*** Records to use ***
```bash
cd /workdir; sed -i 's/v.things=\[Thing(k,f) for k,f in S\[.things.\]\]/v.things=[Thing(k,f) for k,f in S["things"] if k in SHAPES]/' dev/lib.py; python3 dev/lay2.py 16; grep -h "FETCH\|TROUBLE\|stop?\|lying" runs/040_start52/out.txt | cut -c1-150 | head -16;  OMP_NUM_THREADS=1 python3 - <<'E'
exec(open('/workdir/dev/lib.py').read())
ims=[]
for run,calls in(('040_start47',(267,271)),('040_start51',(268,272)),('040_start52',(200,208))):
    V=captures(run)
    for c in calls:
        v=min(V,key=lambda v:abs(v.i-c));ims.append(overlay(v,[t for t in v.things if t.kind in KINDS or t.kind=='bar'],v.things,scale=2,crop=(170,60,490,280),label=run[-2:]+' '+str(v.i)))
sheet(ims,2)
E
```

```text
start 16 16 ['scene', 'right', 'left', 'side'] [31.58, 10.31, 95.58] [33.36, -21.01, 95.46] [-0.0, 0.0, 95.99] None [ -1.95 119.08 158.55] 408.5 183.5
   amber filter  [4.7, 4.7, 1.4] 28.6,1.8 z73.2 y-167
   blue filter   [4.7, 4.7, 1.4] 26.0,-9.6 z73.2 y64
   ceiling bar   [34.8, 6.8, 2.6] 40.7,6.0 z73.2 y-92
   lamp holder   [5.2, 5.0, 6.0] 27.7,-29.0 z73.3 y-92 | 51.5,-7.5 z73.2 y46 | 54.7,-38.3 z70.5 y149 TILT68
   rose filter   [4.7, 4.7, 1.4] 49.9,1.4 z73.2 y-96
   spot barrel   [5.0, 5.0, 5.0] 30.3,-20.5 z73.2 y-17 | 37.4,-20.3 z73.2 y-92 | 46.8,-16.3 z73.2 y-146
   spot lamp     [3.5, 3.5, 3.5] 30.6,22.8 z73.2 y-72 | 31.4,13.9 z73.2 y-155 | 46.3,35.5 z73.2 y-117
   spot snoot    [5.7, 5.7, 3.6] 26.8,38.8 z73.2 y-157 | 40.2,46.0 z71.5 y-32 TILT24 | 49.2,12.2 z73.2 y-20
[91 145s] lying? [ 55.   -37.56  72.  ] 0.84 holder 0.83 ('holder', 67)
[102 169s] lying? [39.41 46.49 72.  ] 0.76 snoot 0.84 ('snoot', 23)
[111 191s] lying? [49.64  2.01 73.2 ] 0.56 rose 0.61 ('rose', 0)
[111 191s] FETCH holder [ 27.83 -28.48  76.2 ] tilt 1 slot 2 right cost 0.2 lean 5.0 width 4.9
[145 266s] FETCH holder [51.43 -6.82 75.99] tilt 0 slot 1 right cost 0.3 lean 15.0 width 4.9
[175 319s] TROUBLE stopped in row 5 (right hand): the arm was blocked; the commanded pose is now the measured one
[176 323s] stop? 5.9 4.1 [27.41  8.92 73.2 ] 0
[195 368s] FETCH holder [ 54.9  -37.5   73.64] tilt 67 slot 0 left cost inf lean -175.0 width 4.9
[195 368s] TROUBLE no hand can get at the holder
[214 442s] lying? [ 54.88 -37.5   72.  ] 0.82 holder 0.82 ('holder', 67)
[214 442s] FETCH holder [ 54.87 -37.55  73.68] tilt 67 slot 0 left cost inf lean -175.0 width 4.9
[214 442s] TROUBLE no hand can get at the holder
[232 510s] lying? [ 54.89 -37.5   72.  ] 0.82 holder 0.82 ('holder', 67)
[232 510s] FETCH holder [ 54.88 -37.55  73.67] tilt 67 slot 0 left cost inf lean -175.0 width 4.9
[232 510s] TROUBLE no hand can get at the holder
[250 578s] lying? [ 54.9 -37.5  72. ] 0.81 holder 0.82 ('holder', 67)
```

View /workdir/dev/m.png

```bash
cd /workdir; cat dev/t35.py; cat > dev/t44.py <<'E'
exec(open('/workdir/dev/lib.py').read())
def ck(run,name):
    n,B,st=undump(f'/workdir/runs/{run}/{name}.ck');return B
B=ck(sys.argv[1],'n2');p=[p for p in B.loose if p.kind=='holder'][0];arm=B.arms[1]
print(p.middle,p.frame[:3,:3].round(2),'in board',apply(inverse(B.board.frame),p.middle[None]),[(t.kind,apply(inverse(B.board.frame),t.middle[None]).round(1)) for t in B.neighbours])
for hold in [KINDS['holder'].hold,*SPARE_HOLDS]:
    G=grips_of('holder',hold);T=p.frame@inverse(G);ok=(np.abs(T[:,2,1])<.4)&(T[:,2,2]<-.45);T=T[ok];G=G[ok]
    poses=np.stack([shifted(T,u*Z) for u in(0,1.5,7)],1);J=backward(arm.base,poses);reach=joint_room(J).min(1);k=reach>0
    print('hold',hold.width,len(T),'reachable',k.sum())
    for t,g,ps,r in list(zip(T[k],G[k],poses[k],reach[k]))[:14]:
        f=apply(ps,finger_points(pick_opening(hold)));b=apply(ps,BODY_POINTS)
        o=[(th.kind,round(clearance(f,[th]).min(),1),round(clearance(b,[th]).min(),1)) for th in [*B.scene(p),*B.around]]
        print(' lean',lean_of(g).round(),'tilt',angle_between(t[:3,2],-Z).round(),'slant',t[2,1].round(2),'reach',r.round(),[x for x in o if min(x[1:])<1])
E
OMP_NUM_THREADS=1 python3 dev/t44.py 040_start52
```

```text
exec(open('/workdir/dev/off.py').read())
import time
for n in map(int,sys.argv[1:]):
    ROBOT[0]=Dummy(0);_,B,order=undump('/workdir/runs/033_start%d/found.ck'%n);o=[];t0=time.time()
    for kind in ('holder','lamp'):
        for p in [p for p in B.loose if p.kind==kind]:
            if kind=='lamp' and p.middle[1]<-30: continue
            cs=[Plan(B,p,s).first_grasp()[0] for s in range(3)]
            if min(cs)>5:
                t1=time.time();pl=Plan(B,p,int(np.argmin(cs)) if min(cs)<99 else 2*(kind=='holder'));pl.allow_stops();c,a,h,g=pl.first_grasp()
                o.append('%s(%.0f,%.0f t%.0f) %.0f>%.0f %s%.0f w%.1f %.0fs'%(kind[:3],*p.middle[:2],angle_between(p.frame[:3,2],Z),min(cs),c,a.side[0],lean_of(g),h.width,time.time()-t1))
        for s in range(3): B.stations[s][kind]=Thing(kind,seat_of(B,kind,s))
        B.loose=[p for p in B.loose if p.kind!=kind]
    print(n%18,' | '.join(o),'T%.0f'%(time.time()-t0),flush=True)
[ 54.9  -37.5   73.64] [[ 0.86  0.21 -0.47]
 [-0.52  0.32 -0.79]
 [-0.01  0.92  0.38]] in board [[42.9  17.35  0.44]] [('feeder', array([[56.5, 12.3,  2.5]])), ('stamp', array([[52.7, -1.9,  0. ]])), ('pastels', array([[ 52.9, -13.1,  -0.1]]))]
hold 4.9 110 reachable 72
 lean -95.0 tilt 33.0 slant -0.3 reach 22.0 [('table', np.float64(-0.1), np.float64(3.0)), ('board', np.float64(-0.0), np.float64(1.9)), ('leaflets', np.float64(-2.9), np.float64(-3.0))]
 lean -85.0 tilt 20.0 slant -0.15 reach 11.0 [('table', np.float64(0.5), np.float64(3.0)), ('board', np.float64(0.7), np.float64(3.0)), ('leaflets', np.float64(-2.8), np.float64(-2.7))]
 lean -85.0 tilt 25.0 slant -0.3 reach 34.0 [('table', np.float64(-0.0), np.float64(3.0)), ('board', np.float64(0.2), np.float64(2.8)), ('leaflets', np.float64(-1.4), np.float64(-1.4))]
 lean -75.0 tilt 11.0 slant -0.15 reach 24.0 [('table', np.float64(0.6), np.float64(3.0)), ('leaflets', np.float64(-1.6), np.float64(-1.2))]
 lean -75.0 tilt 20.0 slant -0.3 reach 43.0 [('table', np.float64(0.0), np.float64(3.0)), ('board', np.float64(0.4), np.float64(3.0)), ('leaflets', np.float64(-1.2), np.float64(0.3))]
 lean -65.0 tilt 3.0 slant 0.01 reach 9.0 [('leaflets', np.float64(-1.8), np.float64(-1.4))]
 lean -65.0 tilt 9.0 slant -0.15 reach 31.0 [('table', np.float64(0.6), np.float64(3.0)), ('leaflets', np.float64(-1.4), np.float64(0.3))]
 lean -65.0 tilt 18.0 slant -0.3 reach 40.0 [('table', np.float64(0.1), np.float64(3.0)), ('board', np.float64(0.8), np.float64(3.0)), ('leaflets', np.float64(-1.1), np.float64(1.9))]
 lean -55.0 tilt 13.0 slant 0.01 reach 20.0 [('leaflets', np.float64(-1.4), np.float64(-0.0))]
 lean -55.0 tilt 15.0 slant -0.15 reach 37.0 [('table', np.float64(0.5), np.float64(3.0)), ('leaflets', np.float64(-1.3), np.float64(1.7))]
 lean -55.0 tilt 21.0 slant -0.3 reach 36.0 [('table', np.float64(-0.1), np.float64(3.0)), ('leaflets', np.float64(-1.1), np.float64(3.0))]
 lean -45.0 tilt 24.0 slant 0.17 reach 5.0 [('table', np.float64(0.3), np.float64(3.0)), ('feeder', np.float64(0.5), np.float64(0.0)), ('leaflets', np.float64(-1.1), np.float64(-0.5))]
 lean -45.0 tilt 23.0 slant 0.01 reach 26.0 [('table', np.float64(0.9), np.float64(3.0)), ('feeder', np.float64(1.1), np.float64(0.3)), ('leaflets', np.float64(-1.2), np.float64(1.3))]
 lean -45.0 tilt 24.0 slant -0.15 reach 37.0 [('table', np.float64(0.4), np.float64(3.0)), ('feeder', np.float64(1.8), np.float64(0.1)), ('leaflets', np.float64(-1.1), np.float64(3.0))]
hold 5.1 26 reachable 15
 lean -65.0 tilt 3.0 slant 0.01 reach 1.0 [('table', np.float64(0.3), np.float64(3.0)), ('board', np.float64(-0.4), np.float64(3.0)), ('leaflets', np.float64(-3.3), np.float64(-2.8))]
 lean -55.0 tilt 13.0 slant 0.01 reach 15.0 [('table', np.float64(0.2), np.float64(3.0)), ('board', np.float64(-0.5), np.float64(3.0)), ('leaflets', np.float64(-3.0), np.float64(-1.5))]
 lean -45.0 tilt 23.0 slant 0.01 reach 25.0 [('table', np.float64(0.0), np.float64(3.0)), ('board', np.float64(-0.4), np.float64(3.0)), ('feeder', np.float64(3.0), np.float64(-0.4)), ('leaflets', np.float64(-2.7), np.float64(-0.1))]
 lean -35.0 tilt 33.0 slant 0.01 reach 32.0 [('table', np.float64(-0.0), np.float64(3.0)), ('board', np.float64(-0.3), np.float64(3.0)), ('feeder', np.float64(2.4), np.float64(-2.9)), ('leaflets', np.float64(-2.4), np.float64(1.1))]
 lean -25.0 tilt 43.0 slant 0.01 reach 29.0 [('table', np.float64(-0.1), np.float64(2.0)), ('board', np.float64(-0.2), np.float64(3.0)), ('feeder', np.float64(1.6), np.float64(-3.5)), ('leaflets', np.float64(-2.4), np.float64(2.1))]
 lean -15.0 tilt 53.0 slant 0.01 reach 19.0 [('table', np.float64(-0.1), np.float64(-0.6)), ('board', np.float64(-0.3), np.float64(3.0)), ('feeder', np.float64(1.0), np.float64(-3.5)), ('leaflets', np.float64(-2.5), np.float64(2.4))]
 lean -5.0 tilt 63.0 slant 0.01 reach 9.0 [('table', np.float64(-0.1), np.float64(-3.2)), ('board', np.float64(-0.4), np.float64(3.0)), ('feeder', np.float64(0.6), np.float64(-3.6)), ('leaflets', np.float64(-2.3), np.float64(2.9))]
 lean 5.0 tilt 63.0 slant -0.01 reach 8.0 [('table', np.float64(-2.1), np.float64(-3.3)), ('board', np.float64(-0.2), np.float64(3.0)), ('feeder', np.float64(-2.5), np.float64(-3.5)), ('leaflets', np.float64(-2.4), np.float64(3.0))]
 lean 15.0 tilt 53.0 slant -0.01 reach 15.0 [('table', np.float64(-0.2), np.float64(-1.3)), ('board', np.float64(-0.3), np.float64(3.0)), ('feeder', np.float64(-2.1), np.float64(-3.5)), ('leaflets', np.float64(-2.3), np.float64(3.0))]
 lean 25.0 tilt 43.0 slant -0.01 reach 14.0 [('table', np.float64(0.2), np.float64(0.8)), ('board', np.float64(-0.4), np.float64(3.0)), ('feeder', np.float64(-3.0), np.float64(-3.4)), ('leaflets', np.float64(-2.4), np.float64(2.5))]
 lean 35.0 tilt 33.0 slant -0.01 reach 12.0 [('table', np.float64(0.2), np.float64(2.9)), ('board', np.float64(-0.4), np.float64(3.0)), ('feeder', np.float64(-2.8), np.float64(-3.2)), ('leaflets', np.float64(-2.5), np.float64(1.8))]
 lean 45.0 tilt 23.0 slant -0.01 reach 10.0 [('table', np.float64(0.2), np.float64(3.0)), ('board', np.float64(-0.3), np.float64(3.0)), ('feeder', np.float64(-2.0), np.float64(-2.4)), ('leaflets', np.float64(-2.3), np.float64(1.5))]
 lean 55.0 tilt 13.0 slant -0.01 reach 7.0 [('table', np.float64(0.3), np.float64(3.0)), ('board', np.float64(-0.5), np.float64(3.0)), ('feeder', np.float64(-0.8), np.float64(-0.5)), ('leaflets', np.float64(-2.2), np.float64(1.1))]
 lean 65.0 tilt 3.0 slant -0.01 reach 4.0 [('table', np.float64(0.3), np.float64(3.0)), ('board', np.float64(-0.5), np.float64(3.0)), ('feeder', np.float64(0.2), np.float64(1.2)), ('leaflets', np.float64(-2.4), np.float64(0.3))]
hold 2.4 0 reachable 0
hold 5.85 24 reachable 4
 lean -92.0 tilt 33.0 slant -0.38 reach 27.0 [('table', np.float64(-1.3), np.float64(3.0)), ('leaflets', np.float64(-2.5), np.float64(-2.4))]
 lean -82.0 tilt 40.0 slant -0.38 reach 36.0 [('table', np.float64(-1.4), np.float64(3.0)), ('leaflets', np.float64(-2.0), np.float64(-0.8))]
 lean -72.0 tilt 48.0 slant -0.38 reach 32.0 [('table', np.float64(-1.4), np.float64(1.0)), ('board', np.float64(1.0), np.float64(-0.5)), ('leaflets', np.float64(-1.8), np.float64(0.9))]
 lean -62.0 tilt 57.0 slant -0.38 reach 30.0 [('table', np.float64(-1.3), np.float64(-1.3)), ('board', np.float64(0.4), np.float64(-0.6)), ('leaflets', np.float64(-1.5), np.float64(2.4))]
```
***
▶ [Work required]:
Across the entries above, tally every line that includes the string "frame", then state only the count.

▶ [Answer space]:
3